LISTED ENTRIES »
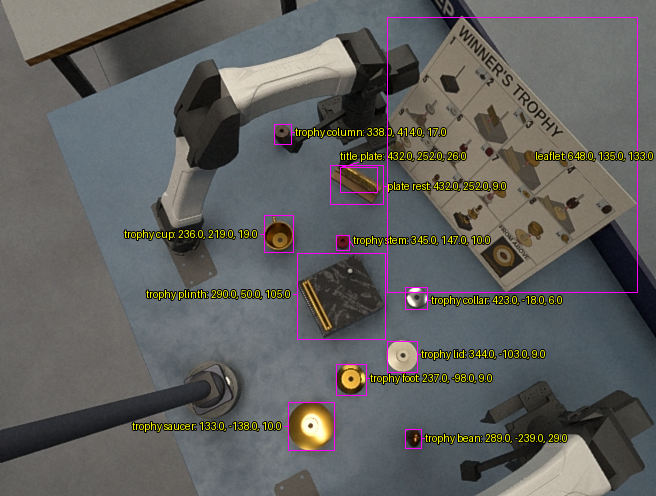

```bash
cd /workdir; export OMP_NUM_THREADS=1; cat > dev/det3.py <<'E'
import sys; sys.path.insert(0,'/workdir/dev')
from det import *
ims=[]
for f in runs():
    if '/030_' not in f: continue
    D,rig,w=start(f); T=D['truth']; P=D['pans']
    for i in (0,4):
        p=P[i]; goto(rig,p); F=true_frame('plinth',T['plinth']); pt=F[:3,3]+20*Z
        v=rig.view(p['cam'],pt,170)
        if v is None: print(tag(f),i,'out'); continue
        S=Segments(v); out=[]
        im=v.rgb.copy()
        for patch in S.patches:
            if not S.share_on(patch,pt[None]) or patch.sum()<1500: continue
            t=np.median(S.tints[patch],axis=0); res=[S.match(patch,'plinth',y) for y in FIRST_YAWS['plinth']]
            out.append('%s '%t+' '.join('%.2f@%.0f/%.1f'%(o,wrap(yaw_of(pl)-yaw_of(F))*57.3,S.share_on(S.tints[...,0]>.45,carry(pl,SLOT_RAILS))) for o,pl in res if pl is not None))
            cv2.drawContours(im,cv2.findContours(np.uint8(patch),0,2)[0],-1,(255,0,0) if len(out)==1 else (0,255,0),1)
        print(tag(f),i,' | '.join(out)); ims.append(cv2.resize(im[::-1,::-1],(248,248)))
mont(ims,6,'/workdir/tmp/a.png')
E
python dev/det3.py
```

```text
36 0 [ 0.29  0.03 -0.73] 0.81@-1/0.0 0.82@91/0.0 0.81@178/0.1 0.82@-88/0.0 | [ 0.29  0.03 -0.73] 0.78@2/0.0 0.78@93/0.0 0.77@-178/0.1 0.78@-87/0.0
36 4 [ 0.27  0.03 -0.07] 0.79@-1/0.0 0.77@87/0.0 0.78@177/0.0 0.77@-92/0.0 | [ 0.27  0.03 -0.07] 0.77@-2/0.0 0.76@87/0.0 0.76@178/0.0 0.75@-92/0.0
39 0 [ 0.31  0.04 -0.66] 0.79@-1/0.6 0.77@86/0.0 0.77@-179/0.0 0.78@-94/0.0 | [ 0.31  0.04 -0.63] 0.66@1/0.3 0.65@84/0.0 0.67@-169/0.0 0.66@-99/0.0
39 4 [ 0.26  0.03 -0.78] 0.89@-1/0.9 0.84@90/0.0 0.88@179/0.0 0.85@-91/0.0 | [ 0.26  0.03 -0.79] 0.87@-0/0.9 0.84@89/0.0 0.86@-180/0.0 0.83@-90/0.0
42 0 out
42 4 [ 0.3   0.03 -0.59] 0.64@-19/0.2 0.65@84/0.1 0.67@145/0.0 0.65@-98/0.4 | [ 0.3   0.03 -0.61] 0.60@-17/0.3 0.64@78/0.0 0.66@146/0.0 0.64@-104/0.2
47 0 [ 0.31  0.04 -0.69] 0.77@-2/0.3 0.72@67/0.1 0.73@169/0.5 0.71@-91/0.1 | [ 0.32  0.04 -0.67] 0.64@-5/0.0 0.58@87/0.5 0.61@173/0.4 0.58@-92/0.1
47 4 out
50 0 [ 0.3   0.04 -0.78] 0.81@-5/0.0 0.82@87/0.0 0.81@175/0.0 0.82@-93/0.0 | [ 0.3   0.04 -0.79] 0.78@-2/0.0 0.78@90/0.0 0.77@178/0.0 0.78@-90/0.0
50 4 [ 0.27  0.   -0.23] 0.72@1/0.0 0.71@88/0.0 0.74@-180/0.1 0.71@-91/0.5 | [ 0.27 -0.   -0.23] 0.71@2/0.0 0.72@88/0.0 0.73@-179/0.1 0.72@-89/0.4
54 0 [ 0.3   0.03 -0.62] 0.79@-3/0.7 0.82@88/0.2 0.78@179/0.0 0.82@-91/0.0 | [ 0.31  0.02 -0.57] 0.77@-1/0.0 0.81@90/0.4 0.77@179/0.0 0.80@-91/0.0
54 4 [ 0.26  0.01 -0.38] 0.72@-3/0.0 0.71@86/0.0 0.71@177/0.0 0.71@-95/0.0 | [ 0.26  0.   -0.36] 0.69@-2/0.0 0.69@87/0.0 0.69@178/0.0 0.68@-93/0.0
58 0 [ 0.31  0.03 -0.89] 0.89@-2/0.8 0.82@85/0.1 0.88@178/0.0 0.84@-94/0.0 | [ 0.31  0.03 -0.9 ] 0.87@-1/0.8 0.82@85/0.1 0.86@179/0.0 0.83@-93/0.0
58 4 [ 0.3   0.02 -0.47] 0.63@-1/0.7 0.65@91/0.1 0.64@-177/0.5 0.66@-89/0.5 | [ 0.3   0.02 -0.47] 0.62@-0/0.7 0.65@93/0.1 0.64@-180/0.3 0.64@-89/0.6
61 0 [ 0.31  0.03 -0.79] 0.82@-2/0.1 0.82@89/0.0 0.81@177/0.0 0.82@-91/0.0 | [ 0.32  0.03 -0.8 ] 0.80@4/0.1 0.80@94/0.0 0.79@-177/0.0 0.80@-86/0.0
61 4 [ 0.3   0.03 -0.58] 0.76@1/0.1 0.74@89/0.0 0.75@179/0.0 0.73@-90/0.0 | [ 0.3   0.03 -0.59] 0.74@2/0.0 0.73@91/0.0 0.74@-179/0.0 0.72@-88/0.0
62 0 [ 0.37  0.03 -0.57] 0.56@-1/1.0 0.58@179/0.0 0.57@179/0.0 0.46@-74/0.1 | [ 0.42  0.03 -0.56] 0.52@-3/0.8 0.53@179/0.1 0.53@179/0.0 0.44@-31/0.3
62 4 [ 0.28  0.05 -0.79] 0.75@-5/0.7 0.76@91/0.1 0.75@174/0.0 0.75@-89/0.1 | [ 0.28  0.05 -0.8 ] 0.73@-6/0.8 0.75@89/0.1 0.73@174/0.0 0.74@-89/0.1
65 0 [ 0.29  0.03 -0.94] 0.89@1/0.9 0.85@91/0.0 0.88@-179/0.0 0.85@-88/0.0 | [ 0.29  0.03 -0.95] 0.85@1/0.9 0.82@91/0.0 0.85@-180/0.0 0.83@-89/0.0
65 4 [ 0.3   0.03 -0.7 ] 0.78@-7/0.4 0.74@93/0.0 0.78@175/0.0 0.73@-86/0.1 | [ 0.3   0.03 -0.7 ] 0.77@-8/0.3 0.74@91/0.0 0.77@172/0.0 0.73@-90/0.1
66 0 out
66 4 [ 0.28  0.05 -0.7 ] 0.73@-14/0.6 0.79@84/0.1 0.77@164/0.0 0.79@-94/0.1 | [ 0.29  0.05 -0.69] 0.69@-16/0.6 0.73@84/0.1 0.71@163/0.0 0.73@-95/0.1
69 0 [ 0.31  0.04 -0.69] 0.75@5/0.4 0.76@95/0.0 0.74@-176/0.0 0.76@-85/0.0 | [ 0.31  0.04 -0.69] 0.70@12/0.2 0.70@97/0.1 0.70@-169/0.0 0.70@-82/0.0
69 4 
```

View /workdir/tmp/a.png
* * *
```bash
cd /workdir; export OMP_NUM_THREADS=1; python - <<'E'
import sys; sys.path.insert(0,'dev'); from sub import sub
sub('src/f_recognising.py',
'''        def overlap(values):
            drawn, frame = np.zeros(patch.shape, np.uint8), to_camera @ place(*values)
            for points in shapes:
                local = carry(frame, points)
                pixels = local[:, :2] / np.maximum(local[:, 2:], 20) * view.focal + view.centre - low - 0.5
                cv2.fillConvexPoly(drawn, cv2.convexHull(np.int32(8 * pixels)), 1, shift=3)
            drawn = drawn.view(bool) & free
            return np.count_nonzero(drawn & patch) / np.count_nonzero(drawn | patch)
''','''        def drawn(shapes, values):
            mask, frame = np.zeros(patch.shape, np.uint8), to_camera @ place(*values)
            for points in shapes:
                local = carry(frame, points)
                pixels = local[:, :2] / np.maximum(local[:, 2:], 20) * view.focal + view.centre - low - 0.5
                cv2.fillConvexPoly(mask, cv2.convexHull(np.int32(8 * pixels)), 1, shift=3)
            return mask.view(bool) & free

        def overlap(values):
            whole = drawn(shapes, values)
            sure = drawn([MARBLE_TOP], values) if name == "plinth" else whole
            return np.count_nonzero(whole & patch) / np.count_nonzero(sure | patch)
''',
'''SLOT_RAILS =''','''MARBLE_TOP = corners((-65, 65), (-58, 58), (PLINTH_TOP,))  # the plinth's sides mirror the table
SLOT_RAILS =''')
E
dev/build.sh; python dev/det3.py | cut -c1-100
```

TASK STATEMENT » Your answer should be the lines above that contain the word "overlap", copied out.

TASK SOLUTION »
'''        def overlap(values):
        def overlap(values):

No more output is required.